Where do you call home? Home used to be such a simple concept, but I’ve struggled to define it lately. For the first few years of life, home was where I lived with my parents in a small town near the Oklahoma panhandle. Home had brown tile floors that I tottered across at the heels of my red-haired cousin. My family, friends and belongings were all there. Things got more complicated when we moved to an Oklahoma City suburb and I left for college, but now that I’ve moved out of my home state, I really don’t know what or where home is.

I visited Oklahoma the week before last for the first time since moving to Kansas City. There I was laughing with my dearest friends around a table at our favorite Mexican restaurant, but my old apartment wasn’t mine any more. The town that I had lived in for the past eight years felt like home, once removed. I spent a few nights at my parents’ place, too. They moved to a bigger house after I left for college; I still don’t know where all the light switches are. I suppose it will always be home since my parents are there but it feels a little empty now that my brothers have left the nest, too.

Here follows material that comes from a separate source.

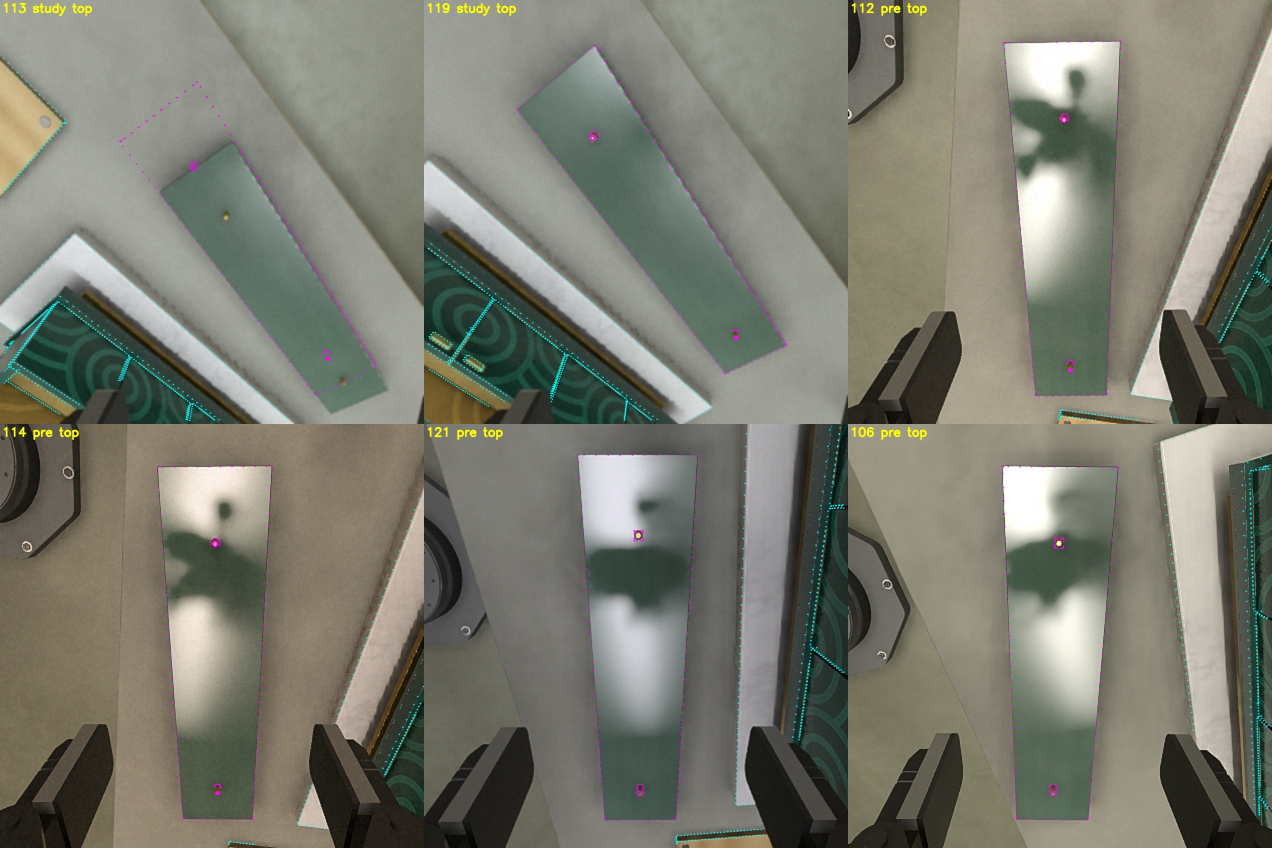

Here I am in Kansas City, which is feeling more like home. Everything has its place now, including Cookie, who is curled up by my feet on our new couch. We can call it home for now, I guess? I’m not exactly sure what to call this burrito, either. I do love how Mexican food has a different word for every traditional incarnation of tortillas, cheese and fillings/toppings. Burritos, tacos, tostadas, huevos rancheros, quesadillas, nachos: each tasty in its own right.

What we have here is a lightly baked burrito of modest size—a borderline enchilada, really. It’s stuffed with roasted sweet potatoes, roasted red peppers and black beans, smothered in a zesty avocado sauce. I wanted to incorporate as much sauce as I possibly could in this burrito, so I just drowned the burrito in the stuff from above. At that rate, eating the burrito required a fork, so why bother rolling in the sides of the tortilla? Might as well sprinkle the insides with cheese and bake it for a few minutes so it all sticks together instead.

I had originally planned to make an avocado crema with sour cream, but after blending avocados in the food processor, it was evident that puréed avocados are plenty rich and creamy on their own. I thought about making a homemade salsa verde, but all the tomatillos I could find were subpar this late in the season. I skipped on over to the salsa aisle with an excuse to take a shortcut (who doesn’t like a good shortcut?). At home, I blended the avocados with flavorful salsa verde, fresh lime juice, cilantro and garlic. The end result is an avocado salsa verde reminiscent of the sauce covering my favorite burrito at the aforementioned Mexican restaurant, Pepe’s. Add a dollop of sour cream and it’s sublime. Maybe we don’t need a word for this super fresh burrito-enchilada hybrid after all. It’s good; let’s leave it at that.

Recipe Notes

Roast the sweet potatoes ahead of time and warm them up a bit before assembling the burritos for a quick weeknight meal. You could also bake a batch of them and wrap them up for later, reserving the avocado sauce and toppings for the last minute. The taste of the avocado sauce is dependent on the type of salsa you use. I recommend a mild salsa verde made with tomatillos. The avocado sauce will keep well in a jar in the fridge for a few days. If you find that the surface is browning over time, cover the surface of it with with plastic wrap to minimize contact with air. If you have leftover sauce, it doubles as a stellar salad dressing on romaine lettuce. You don’t necessarily have to bake these burritos (warm tortilla, black beans and sweet potatoes should melt the cheese) but I preferred the faintly crunchy exterior of the baked burrito. This burrito could easily be made vegan by omitting the cheese and sour cream. Still delicious, I promise!

Make it gluten free: Substitute gluten-free tortillas, like Siete brand. They will be more delicate, but I believe you will have good results.